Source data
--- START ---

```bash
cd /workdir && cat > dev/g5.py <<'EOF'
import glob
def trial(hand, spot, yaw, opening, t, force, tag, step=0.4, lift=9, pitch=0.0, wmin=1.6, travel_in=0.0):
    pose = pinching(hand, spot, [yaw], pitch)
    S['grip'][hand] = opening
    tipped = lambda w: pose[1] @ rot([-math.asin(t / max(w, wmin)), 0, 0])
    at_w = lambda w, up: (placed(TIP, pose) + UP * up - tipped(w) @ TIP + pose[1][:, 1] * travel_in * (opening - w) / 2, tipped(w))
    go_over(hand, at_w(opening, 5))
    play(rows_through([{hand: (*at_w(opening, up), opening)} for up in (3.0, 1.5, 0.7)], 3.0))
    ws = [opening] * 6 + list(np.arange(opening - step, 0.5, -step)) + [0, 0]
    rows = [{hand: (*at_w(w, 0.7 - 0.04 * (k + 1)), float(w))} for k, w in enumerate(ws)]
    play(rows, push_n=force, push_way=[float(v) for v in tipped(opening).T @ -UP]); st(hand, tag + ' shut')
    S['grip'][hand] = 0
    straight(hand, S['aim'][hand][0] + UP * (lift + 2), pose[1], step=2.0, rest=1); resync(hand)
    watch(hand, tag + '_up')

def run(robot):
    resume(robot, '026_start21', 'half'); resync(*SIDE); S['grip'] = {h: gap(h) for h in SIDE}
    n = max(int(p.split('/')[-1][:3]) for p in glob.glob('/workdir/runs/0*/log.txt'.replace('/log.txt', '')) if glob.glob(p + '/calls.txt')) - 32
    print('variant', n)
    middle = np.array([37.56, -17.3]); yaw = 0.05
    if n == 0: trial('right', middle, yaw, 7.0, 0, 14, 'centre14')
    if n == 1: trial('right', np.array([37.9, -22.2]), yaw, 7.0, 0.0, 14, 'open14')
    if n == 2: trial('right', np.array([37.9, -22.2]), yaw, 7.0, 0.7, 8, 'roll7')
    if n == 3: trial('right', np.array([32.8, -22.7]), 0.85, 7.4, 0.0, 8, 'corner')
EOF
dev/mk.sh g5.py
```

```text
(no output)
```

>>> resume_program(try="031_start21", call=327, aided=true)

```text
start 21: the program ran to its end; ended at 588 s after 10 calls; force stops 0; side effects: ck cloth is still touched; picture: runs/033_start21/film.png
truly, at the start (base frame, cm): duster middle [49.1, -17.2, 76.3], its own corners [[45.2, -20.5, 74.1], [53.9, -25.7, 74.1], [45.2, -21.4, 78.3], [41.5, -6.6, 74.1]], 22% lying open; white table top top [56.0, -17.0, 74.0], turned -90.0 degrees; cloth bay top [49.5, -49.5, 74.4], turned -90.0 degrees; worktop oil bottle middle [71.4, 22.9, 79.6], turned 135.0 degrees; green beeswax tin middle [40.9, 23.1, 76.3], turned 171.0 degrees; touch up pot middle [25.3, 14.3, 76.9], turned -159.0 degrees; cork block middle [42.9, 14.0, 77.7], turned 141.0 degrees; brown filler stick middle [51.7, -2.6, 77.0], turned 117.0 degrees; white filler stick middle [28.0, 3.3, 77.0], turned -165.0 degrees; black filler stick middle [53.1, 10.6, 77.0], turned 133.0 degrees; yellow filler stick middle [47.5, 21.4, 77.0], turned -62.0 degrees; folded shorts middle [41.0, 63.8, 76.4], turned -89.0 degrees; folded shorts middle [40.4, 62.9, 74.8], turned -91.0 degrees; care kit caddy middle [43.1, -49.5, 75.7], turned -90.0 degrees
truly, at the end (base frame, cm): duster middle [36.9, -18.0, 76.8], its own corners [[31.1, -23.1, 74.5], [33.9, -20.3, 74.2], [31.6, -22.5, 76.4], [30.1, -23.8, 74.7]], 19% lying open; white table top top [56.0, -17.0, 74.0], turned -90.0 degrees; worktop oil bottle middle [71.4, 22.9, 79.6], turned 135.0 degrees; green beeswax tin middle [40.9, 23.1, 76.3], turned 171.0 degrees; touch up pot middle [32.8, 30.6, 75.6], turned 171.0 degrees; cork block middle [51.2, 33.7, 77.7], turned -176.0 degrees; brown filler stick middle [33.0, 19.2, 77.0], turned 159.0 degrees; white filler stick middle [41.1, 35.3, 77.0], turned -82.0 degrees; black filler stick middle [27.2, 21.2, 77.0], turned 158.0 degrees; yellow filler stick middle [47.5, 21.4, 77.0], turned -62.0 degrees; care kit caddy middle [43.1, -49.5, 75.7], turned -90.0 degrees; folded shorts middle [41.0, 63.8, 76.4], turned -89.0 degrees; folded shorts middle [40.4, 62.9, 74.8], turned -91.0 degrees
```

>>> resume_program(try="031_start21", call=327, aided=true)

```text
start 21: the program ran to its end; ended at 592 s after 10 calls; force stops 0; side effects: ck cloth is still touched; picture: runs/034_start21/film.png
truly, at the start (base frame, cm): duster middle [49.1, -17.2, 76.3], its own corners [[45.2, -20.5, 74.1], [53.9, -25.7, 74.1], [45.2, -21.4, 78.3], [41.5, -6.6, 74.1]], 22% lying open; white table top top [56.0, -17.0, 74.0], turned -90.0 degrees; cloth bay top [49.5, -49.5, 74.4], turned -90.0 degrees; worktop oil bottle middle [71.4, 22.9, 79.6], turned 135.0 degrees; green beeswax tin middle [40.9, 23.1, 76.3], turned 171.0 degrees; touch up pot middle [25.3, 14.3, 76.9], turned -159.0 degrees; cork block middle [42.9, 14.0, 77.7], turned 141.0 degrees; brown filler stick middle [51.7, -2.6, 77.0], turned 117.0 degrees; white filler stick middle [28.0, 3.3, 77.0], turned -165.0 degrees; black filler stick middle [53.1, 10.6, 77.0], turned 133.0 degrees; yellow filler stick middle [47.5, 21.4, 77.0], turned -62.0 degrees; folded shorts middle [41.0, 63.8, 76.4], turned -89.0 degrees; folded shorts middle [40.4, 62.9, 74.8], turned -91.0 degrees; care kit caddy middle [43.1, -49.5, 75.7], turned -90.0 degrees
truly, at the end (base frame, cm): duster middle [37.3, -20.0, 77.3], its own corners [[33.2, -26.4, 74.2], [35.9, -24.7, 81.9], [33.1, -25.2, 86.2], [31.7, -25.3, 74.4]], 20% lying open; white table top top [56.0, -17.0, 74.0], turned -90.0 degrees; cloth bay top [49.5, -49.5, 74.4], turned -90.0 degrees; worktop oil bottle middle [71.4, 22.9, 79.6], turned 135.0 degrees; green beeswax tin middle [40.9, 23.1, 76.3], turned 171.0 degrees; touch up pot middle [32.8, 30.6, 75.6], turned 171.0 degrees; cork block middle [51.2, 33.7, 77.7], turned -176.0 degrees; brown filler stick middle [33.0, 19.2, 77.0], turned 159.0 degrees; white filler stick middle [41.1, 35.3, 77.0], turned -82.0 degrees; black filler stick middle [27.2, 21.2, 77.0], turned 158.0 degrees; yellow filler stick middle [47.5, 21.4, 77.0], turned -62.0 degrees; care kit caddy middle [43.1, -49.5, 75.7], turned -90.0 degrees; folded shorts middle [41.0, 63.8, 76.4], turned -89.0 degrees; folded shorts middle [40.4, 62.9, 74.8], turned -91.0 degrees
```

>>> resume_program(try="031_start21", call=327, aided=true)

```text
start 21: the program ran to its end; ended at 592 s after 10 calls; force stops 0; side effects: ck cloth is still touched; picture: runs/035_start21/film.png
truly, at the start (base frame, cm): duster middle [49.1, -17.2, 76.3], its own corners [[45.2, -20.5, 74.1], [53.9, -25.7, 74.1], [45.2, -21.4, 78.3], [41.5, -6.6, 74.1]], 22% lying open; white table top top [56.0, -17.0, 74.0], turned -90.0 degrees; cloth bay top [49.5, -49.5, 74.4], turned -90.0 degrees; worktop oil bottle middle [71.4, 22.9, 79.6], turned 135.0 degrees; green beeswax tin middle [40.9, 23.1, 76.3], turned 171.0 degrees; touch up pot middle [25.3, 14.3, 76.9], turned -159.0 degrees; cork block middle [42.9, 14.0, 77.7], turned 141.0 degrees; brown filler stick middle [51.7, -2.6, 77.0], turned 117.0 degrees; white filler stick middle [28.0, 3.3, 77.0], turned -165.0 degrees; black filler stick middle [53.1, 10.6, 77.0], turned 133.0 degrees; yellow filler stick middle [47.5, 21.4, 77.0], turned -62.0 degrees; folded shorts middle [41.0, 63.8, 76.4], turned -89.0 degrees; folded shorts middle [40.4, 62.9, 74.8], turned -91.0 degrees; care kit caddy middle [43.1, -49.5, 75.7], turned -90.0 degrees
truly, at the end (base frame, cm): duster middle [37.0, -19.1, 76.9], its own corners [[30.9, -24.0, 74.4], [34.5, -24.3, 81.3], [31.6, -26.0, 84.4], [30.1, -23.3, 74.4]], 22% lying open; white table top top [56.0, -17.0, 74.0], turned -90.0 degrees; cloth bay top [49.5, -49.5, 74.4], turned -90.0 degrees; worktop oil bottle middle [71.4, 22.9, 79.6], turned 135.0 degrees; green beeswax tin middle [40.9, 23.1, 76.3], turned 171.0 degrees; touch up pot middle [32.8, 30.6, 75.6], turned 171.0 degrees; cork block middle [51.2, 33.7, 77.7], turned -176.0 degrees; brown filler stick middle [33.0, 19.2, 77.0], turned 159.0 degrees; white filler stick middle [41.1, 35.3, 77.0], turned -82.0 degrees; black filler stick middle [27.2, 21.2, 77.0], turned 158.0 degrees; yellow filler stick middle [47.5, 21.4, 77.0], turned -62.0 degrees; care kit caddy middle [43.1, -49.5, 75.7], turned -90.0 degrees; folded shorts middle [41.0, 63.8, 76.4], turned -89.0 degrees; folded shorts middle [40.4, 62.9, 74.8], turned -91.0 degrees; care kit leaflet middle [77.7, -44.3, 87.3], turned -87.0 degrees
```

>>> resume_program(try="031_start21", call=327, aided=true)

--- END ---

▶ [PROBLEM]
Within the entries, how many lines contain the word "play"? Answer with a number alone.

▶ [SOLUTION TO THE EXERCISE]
2